Can white man sing the blues? L’esperienza dei Blues Brothers

di Carolina Viglino, DAMS, Università di Torino

Nel pomeriggio di ieri, nella cornice del Circolo dei Lettori di via Bogino 9, si è svolto il terzo incontro nell’ambito del Torino Jazz Festival. La conferenza intendeva dare una prospettiva storica e critica intorno al fenomeno dei Blues Brothers. Per parlare di questa autorità assoluta non poteva che intervenire uno dei maggiori musicologi di area pop e rock della scena artistica italiana, Riccardo Bertoncelli.

Il critico ha esordito subito col dire che il grande segreto di questi comici uomini bianchi non è stato quello di aver inventato qualcosa, ma di aver saputo architettare un modo innovativo e originale di trasmissione del “rythme blues” appartenente alla musica nera. Tutto iniziò, ha ricordato Bertoncelli, con l’apparizione di Dan Aykroyd e John Belushi in Saturday Night Live il 22 aprile 1978, durante il quale John interpretò un pezzo di blues moderno, I’m a King Bee, travestito da ape. Dopo le risate scaturite dalla proiezione del buffo sketch musicale, il musicologo è passato ad analizzare il pezzo “Sweet home Chicago” interpretato dai Blues Brothers nel 1981 e quello del 1936 del cantautore e chitarrista statunitense Robert Johnson, caratterizzato da un velo più profondo e malinconico.

Dopo l’ascolto di questi due capolavori, il critico ha tracciato un po’ le fila dell’esperienza musicale della band e ha puntualizzato che i Blues Brothers, in sostanza, ripresero il Blues antico, fecero dei veri e propri prestiti d’autore, e li ricomposero alla loro maniera.

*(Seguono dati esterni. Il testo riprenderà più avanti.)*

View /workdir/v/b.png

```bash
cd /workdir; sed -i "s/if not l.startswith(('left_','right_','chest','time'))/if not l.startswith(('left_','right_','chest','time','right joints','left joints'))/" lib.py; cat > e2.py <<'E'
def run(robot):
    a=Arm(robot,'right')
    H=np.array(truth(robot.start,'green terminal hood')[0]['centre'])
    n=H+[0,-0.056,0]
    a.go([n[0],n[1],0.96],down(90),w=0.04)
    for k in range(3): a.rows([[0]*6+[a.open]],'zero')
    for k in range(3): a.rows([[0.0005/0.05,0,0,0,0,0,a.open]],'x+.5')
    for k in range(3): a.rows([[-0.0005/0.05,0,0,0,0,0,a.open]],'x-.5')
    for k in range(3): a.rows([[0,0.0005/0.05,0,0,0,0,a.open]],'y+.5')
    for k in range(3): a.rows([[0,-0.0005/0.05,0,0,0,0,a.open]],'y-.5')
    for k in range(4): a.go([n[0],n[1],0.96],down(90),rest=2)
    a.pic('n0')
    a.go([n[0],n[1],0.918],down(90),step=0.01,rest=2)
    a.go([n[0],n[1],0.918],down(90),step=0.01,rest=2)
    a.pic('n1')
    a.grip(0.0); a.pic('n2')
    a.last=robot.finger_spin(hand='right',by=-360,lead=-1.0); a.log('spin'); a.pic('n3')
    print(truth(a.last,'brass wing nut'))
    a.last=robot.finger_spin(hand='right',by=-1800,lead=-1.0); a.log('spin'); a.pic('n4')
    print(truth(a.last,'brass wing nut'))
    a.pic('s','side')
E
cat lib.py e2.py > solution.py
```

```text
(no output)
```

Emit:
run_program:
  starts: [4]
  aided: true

Tuttavia, ha aggiunto, tutto questo sarebbe rimasto entro confini limitati se non ci fosse stato il film che con grande intelligenza coinvolse personaggi eccezionali quali Aretha Franklin e Ray Charles.

La conferenza è terminata con Bertoncelli che ha ricordato agli ospiti il grande concerto del 2 giugno in piazza San Carlo con l’Original Blues Brothers Band e ha svelato, inaspettatamente, una piccola curiosità: “si narra, cari spettatori, che Robert Johnson avesse stretto un patto col Diavolo, vendendogli la sua anima in cambio della capacità di poter suonare la chitarra come nessun altro al mondo.”